Om sterker te staan als er een oorlog uitbrak sloten de landen bondgenootschappen met elkaar. ( voor de oorlog)
1. Driebond/centralen
• Duitsland
• Oostrijk
• Italië
2. Triple entente
• Frankrijk
• Rusland
• Engeland
Duitsland liep zo wel het risico op een tweefronten oorlog
Verloop van de eerste wereldoorlog
Meer landen dan ooit deden mee, op meer plaatsen dan ooit. Ook de koloniën leverden forse bijdrage, in en buiten europa.
Bij betrokkenen groot enthousiasme door:
• Nationalisme
• gedachte van een korte strijd
• uit dagelijkse sleur
In Oost Europa bleven de fronten in beweging, in west Europa zat de strijd al snel muurvast. (loopgravenoorlog)
Allerlei nieuwe wapens werden ingezet.
Ook economische middelen werden in de strijd gezet:
Engeland ging de Duitse havens blokkeren
Pas in 1917 kwam de doorbraak
• Onbeperkte duikbootoorlog – VS gaan meedoen
• Revolutie in Rusland – eenzijdige vrede
Voor 1914 werden de mensen steeds banger dat er een oorlog ging beginnen. Dat kwam door nationalisme en militarisme. De landen begonnen een wapenwedloop en bondgenootschappen te sluiten. Toen de Oostenrijkse kroonprins werd vermoord brak de oorlog pas uit. Ze dachten dat de oorlog maar kort zou duren, maar het liep uit op een wereldoorlog van vier jaar en miljoenen doden. De oorlog werd een loopgravenoorlog. In Duitsland was een tweefronten oorlog. In het oosten vochten ze met Oostenrijk tegen Rusland. En in het westen vochten ze tegen Frankrijk.

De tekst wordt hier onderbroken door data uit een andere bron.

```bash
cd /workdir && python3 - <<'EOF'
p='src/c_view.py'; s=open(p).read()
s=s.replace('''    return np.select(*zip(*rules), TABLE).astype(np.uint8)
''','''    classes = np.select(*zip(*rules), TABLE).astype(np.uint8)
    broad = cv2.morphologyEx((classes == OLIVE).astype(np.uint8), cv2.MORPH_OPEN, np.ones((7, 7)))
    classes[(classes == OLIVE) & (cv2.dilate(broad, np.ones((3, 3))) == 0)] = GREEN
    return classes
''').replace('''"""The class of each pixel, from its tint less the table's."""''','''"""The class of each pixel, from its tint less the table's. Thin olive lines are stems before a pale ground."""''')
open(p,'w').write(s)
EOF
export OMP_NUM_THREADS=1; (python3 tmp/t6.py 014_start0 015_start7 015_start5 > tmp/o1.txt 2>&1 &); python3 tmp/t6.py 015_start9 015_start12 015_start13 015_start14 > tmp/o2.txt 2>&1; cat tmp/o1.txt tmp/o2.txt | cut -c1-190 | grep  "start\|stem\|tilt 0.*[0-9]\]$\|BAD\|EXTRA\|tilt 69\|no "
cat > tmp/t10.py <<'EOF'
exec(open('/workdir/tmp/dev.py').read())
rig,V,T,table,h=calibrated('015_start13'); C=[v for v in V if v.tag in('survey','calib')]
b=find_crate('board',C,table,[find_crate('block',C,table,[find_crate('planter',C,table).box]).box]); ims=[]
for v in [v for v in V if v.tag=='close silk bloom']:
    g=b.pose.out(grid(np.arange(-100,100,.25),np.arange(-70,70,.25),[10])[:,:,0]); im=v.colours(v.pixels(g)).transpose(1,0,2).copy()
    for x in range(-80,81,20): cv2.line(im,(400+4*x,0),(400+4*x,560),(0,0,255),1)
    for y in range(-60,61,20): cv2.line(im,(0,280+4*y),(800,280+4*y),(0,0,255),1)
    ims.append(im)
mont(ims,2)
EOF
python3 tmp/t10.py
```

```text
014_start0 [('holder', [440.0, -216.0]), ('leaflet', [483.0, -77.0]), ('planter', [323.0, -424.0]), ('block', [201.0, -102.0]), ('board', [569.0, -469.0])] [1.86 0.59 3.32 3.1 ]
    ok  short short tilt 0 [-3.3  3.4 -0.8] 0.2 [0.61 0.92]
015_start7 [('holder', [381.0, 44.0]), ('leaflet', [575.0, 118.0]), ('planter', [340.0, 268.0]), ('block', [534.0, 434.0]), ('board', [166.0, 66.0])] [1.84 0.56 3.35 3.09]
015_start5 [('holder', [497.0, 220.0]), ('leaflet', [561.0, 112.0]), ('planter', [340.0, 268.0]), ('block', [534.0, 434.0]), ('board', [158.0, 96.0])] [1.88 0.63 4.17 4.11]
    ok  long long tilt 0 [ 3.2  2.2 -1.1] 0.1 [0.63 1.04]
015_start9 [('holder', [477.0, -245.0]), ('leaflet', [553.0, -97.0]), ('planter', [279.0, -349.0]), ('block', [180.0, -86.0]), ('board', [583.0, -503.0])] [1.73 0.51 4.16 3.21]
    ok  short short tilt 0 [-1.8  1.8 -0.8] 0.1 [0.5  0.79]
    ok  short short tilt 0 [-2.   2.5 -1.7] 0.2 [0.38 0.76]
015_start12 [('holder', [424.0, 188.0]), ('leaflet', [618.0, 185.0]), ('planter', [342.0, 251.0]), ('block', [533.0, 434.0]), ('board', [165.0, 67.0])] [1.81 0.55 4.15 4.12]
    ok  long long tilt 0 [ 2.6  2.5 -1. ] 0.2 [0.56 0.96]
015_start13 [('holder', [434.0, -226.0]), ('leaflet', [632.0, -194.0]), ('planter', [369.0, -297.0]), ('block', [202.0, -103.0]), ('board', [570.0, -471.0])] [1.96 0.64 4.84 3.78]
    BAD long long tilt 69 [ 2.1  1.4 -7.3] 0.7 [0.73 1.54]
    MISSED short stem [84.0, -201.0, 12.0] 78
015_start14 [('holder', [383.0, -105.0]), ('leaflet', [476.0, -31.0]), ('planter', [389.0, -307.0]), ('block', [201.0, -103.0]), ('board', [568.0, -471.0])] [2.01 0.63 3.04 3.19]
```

Mobilisatie- het leger klaar maken voor de oorlog
Wapenwedloop- strijd om het sterkst bewapend te zijn
Paragraaf 3
Pas in november 1918 ging Duitsland akkoord met een wapenstilstand.
Kenmerken van de eerste wereldoorlog
• Niet alleen legers, maar hele volken vochten tegen elkaar: ook burgers werden bij de oorlogvoering betrokken
• Zo ontstond het thuisfront met posters en films werd iedereen opgeroepen een bijdrage te leveren
• Vrouwen moesten bijvoorbeeld het werk van de mannen gaan overnemen
• Ook via de zogenaamde distributie ging de overheid steeds meer het leven van de mensen bepalen
Rusland was het grootste land. Maar was wel een zwak land omdat de indrustalisatie nog niet op gang was. Het land werd geregeerd door de tsaar. De adel had het bestuur in Rusland. In februari brak er een revolutie uit. De tsaar trad af en Rusland werd een republiek. In oktober brak er weer een revolutie uit. De communisten kregen de macht. Ze wilden niet meer meedoen aan de oorlog en sloten vrede met Duitsland. Rusland werd een eenpartijstaat.
Bolsjewieken- communisten
Bureaucratie- ambtenarij staat met veel ambtenaren en ambtelijke regels die de vrijheid verstikken
Communisten- revolutionaire socialisten die een maatschapij zonder privebzit van de productiemiddelen nastreven
Doema- russiche parlement
Eenpartijstaat- staat met een partij die alle macht heeft
Februarirevolutie- democratische revolutie die in 1917 een eind aan de monarchie in rusland
Oktoberrevolutie- staatsgreep waarbij de communisten in oktober 1917 in rusland de macht grepen
Rode leger- communistische leger
Sovjets- raden van arbeiders en soldaten die fabrieken en legereenheden bestuurden
Sovjet-Unie- in 1922 gestichte communistische staat waarin Rusland verenigd was met andere delen van het voormalige tsarenrijk.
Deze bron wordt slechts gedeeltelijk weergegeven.